20

Hacia la medianoche oí los pasos de Nunu: subía despacio por las escaleras de madera podrida que crujían bajo sus pies; se detenía cada tres peldaños y tosía. Como la noche anterior, a la misma hora, se detuvo en el umbral, con una vela en la mano, vestida de día, con su único vestido negro de gala que todavía no había tenido tiempo de quitarse.

—No duermes todavía —constató, y se sentó en la cama, a mi lado, poniendo la vela en la mesita de noche—. ¿Sabes que se han llevado hasta las conservas?

—No lo sabía —dije, enderezándome en la cama, y me eché a reír.

—Bueno, sólo las de melocotón en almíbar —añadió, para ser exacta—. Los veinte frascos. Me los pidió Eva. Se llevaron también las flores del jardín, las últimas dalias que quedaban. No importa. Para mediados de semana, se habrían marchitado de todas formas.

—¿Quién se llevó las flores?

—La mujer.

Tosió y se cruzó de brazos. Estaba sentada, erguida, tranquila y orgullosa, como siempre, como en todas las situaciones de la vida. Le cogí la mano, huesuda: no estaba ni fría ni caliente.

—Deja que se las lleven, Nunu —le dije.

—Claro —asintió—. Que se las lleven, hija. Si no podía ser de otra forma.

—No pude bajar para la cena —le dije, y le apreté la mano en señal de disculpa—. Perdóname. ¿No se extrañaron?

—No. Más bien callaban. Creo que no se han extrañado.

Mirábamos la llama oscilante de la vela. Yo tenía frío.

—Nunu, querida —le pedí—, haz el favor de cerrar los postigos. Luego, encima de la cómoda encontrarás tres cartas. Tráemelas, querida.

Caminaba a pasos lentos por la habitación. Su sombra parecía gigantesca en las paredes. Cerró las ventanas, me trajo las cartas, me cubrió con la manta y se volvió a sentar en el borde de la cama, cruzando otra vez los brazos, con un gesto un tanto solemne. Con su vestido de gala parecía participar de la fiesta extraña y amarga de la vida, una fiesta singular que no era ni una boda ni un entierro. Allí estaba, sentada y en silencio.

—Tú me entiendes, ¿verdad, Nunu? —le pregunté.

—Te entiendo, hija mía, te entiendo —me respondió, abrazándome.

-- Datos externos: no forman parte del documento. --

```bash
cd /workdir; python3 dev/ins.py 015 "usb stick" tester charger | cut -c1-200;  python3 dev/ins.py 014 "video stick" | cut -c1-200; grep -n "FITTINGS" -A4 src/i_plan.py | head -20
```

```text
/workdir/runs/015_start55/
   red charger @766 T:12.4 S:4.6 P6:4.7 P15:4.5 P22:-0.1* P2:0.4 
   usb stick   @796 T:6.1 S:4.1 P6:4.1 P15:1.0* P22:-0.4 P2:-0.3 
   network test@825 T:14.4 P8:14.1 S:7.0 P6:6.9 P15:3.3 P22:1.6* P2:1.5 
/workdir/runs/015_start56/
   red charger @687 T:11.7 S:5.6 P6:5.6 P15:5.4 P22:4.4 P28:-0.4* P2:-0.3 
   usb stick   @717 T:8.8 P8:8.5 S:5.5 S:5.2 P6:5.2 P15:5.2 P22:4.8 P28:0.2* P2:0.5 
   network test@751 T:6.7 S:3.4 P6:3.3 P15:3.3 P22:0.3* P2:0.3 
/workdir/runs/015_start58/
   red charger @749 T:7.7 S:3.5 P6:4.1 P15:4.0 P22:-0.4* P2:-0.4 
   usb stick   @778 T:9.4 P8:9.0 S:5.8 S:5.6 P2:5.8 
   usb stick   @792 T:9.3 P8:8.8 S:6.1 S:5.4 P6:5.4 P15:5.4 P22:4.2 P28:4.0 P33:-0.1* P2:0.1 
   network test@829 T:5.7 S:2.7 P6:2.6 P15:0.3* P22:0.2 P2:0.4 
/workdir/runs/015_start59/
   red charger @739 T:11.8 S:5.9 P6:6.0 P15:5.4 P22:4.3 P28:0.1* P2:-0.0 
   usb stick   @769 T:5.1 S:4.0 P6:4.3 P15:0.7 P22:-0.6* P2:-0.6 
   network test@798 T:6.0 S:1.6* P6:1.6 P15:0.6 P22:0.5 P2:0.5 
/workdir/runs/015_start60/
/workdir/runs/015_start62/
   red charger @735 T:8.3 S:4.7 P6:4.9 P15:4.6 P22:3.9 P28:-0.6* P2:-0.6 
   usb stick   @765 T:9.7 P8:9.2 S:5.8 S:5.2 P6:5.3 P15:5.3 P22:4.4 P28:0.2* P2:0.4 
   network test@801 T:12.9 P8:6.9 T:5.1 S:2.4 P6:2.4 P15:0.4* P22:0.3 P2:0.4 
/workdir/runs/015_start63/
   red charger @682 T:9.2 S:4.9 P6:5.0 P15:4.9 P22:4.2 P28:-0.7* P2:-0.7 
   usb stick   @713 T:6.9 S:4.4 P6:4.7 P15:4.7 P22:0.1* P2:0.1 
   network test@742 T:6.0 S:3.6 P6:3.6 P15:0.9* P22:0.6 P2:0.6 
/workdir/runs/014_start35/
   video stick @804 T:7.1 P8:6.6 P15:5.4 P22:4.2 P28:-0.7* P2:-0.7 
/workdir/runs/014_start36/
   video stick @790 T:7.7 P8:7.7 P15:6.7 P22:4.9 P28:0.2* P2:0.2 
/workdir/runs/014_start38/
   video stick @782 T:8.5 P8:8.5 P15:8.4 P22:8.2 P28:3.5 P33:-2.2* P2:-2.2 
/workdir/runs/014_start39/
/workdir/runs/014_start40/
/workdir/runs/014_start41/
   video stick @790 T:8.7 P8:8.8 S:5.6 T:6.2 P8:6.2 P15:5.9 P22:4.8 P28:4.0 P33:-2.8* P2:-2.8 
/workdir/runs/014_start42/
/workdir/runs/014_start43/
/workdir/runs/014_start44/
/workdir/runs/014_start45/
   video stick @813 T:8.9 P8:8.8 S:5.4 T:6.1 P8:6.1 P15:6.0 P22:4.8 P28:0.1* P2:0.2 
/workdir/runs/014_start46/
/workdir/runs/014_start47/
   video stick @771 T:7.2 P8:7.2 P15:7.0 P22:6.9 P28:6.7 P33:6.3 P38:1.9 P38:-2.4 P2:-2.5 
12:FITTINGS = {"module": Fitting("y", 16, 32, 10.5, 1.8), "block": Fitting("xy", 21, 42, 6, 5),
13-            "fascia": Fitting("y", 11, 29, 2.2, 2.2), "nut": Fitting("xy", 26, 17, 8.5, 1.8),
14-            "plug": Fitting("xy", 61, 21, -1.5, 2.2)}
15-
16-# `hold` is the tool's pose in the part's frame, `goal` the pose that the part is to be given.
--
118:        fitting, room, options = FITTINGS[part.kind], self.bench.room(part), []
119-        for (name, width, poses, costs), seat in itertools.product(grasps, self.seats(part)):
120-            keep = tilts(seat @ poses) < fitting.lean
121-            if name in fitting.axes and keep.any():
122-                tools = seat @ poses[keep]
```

Nos mantuvimos así, esperando que la vela ardiera hasta el final, o que se detuviera el viento que azotaba el jardín desde la medianoche, arrasando las hojas mojadas de los árboles, esperando la llegada del alba: no sé ni yo misma qué más esperábamos. Yo temblaba de frío.

—Estás cansada —me dijo, y me volvió a cubrir.

—Sí —le dije—. Estoy agotada. Ha sido demasiado para mí. Me gustaría dormir. Nunu, querida, por favor, léeme estas tres cartas.

Sacó las gafas de montura de metal del bolsillo de su delantal y examinó las cartas con mucha atención.

—Las ha escrito Lajos —constató.

—¿Has reconocido su letra?

—Sí. ¿Las has recibido ahora?

—Ahora mismo.

—¿Cuándo las escribió?

—Hace veinte años.

—¿Se debe a un error del correo el que no las hayas recibido hasta ahora? —me preguntó con curiosidad y recelo.

—No, no es por el correo —le dije, sonriendo.

—Entonces, ¿por qué?

—Por Vilma.

—¿Te las robó?…

—Así es.

—Claro —dijo, suspirando—. Que descanse en paz. Nunca la quise.

Se ajustó las gafas, se inclinó hacia la llama y empezó a leer una de las cartas, con una voz melodiosa, como de colegiala:

—«Amor mío —empezaba la carta—, la vida juega con nosotros de una manera maravillosa. No tengo más esperanza que haberte encontrado a ti para siempre»…

Dejó de leer, se puso las gafas sobre la frente, me miró con ojos brillantes y me dijo, emocionada y entusiasmada:

—¡Qué cartas más maravillosas sabía escribir!

—Es verdad, escribía unas cartas maravillosas. Sigue leyendo.

Sin embargo, el viento, aquel viento de finales de septiembre que estaba merodeando alrededor de la casa, abrió los postigos de la ventana con un empujón, agitó las cortinas y, como si trajera alguna noticia de algún lugar, tocó y removió todo en mi habitación. Luego, apagó la vela. Eso es lo último que recuerdo. Y, de una manera imprecisa, también recuerdo que Nunu volvió a cerrar la ventana, y que yo me quedé dormida.